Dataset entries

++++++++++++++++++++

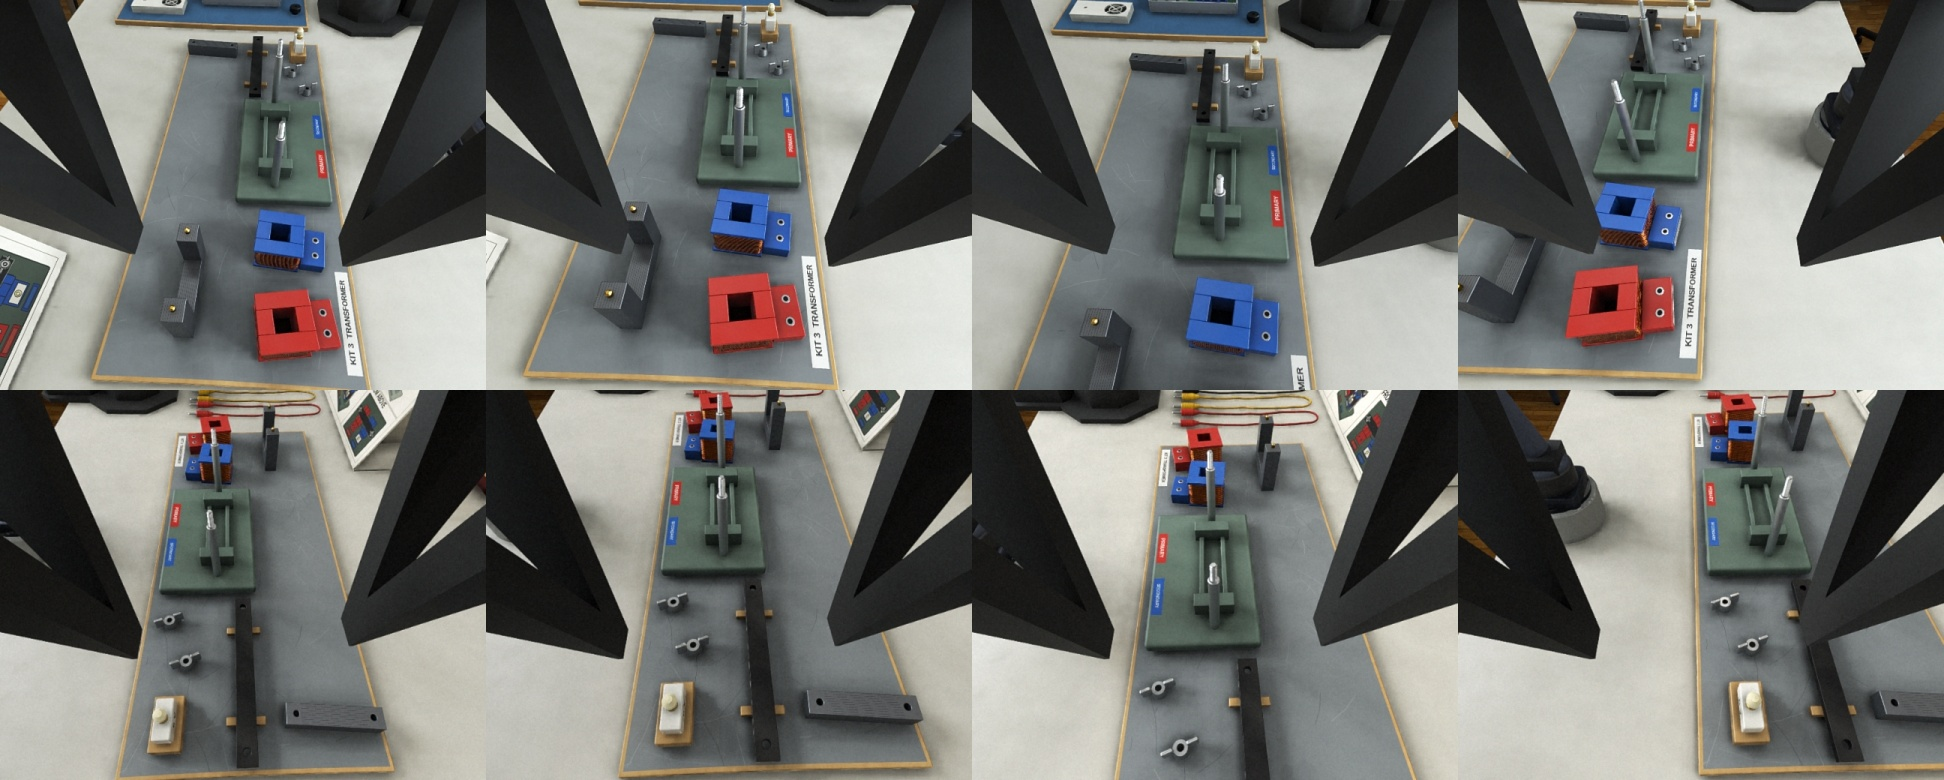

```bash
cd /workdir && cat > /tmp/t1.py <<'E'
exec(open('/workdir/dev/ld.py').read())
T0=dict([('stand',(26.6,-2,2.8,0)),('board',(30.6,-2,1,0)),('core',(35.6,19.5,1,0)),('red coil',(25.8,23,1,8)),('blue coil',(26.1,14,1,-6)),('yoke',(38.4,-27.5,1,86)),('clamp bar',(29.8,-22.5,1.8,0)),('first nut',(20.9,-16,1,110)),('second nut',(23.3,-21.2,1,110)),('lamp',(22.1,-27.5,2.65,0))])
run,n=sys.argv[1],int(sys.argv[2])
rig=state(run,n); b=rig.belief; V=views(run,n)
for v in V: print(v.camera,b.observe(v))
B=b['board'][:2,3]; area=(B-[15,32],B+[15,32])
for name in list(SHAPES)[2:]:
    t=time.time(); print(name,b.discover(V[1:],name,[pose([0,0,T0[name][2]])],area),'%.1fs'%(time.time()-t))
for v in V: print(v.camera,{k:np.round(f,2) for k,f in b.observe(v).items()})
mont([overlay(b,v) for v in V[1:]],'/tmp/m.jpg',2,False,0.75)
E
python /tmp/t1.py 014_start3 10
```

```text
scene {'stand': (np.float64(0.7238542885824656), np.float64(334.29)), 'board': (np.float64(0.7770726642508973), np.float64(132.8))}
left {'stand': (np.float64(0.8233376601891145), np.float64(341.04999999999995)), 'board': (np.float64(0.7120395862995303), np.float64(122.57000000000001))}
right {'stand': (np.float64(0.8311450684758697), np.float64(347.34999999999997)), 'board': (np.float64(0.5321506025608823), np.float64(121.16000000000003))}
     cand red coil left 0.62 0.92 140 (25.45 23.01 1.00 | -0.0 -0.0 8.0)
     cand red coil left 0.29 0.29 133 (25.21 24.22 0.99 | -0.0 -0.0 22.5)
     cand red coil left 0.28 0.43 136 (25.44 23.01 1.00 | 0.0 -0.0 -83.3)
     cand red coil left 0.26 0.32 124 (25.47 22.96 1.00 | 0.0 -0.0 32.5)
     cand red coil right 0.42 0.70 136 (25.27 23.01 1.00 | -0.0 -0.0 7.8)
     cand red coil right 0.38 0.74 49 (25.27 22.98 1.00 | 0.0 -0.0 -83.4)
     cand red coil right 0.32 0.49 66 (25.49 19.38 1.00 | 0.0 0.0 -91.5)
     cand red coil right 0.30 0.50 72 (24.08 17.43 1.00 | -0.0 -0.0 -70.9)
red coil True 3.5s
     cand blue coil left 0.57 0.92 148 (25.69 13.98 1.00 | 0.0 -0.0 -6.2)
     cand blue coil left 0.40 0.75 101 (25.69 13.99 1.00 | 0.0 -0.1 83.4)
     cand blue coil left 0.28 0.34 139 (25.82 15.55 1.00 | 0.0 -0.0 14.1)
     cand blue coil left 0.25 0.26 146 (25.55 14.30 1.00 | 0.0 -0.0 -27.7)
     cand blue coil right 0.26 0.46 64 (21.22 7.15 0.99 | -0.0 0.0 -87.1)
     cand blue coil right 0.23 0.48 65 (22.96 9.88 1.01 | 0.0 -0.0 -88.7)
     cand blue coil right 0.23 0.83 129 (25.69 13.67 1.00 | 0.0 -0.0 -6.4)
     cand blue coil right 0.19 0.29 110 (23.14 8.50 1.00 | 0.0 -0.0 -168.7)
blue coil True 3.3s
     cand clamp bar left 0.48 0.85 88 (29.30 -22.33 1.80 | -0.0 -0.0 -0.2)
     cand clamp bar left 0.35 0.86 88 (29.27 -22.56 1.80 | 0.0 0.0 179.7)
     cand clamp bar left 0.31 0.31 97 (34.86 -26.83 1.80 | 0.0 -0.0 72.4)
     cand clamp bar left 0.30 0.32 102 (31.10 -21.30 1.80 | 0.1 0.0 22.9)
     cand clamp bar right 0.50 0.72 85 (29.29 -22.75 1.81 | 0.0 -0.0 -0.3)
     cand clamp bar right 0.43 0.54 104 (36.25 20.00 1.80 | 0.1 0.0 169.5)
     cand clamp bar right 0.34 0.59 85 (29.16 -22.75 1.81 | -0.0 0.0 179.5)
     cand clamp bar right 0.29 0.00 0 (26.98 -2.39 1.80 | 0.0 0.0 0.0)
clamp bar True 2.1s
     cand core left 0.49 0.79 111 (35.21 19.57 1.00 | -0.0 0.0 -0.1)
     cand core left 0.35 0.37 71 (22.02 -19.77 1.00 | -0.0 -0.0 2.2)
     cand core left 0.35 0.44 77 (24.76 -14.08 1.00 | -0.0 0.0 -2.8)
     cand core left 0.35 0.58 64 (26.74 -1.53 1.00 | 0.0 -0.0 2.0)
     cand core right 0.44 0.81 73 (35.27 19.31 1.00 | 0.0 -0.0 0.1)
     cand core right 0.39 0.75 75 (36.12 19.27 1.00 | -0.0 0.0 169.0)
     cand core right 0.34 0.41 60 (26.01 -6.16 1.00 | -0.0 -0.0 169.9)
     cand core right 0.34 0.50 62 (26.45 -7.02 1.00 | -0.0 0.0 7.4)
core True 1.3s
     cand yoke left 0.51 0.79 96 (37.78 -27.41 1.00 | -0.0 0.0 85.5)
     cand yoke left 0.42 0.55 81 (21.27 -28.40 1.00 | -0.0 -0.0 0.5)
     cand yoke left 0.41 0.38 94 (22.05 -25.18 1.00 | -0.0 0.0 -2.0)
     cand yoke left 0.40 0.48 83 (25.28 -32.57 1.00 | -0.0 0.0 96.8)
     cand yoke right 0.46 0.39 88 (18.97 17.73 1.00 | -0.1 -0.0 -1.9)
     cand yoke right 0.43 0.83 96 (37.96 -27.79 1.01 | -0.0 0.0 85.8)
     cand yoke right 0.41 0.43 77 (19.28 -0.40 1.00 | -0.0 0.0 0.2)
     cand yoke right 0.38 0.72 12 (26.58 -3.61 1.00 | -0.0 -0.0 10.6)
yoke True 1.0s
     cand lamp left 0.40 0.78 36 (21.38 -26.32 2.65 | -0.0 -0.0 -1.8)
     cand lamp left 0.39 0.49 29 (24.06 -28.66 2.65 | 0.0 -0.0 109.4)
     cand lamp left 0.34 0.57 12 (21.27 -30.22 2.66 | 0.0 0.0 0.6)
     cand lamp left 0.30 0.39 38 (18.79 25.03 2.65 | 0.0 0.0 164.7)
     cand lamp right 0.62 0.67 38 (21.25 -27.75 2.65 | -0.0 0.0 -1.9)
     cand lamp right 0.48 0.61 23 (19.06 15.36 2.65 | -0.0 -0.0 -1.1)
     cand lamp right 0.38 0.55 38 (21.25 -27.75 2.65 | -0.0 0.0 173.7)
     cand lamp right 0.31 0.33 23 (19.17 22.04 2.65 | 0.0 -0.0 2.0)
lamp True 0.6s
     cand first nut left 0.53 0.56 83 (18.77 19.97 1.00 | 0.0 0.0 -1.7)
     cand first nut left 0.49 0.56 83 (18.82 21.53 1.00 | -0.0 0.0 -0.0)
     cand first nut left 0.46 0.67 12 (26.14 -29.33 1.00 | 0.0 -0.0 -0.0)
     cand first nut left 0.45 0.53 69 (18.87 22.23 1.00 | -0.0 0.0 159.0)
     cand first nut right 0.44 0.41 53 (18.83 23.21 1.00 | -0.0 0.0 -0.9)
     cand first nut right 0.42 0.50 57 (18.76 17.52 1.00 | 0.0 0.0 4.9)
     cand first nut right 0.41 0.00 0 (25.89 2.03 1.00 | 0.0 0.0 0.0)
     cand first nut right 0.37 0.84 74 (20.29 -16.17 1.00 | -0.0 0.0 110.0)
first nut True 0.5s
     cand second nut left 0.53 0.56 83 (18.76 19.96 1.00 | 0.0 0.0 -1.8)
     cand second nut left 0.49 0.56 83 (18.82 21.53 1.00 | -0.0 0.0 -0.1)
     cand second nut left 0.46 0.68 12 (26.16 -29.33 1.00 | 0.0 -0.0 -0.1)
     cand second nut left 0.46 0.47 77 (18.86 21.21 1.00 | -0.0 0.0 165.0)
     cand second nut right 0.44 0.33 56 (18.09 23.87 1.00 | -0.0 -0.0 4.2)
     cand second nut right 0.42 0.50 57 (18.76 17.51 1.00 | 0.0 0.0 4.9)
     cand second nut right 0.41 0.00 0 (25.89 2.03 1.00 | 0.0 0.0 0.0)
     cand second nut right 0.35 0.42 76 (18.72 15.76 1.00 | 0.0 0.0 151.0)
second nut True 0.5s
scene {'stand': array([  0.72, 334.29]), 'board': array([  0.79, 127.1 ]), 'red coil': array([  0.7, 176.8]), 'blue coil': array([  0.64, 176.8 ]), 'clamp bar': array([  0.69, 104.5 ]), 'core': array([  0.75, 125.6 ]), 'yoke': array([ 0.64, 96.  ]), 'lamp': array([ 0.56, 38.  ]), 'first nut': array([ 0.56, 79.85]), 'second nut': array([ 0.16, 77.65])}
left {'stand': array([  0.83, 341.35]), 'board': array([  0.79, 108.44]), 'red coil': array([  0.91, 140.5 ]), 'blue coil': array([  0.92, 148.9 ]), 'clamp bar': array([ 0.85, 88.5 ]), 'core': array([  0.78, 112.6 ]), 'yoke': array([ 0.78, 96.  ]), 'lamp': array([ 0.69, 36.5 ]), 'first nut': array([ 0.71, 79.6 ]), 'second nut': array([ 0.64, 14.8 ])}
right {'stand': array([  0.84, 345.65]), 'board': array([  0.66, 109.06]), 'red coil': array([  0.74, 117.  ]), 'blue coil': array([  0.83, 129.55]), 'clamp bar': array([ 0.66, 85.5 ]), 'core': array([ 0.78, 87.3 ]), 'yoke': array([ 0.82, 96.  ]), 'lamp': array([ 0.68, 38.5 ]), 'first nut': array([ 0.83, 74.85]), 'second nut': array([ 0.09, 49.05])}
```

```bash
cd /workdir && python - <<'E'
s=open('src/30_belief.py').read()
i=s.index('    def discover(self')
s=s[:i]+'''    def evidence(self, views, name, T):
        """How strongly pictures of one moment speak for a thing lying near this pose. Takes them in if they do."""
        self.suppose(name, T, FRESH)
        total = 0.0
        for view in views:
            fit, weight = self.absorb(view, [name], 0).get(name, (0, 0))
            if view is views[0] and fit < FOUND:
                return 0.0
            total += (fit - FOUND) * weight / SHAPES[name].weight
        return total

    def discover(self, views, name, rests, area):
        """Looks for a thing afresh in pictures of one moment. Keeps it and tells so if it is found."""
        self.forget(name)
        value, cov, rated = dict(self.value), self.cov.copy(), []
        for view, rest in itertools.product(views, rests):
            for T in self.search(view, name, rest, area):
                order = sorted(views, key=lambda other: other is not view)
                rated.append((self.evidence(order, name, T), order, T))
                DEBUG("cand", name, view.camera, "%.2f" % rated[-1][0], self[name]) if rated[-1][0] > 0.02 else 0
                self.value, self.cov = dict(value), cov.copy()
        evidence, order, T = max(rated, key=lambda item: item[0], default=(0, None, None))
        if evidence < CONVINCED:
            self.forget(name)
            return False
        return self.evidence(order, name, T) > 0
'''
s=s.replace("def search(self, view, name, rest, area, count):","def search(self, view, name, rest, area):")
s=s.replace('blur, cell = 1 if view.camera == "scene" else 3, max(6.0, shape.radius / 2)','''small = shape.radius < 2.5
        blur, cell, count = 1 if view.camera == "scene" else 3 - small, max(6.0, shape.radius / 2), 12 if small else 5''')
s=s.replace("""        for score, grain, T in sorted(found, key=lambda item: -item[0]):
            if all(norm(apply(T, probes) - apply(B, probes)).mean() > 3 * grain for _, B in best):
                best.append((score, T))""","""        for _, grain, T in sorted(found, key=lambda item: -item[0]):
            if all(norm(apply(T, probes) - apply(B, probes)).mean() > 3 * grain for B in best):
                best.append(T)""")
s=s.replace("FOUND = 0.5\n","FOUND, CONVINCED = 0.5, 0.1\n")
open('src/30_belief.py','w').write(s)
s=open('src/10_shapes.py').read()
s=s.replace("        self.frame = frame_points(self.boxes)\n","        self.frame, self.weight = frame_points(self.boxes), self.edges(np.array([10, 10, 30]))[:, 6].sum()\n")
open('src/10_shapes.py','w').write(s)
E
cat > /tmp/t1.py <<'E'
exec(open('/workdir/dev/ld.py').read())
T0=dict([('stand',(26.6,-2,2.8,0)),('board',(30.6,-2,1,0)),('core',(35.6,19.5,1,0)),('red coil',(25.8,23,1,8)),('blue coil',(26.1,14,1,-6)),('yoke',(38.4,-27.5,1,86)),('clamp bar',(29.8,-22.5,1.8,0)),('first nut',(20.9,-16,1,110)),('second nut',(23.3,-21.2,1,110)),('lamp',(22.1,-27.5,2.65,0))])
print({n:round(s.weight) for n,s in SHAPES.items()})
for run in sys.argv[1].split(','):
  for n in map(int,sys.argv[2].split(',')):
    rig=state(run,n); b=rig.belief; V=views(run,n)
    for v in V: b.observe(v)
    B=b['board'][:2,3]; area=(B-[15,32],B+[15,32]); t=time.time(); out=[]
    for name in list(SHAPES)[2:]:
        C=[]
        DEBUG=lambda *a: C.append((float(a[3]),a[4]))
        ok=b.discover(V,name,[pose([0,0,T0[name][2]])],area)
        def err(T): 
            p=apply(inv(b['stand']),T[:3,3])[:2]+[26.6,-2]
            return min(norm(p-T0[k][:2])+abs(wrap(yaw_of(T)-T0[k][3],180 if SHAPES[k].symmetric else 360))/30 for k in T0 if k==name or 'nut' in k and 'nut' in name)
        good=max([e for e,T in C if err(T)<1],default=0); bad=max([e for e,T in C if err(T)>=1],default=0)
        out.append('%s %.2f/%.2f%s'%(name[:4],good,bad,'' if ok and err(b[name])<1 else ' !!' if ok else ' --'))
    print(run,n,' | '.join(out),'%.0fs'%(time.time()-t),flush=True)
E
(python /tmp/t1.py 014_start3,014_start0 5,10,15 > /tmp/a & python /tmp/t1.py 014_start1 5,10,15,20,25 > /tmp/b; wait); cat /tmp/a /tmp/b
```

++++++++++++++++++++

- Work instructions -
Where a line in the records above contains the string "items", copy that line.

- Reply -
for v in V: print(v.camera,{k:np.round(f,2) for k,f in b.observe(v).items()})
print({n:round(s.weight) for n,s in SHAPES.items()})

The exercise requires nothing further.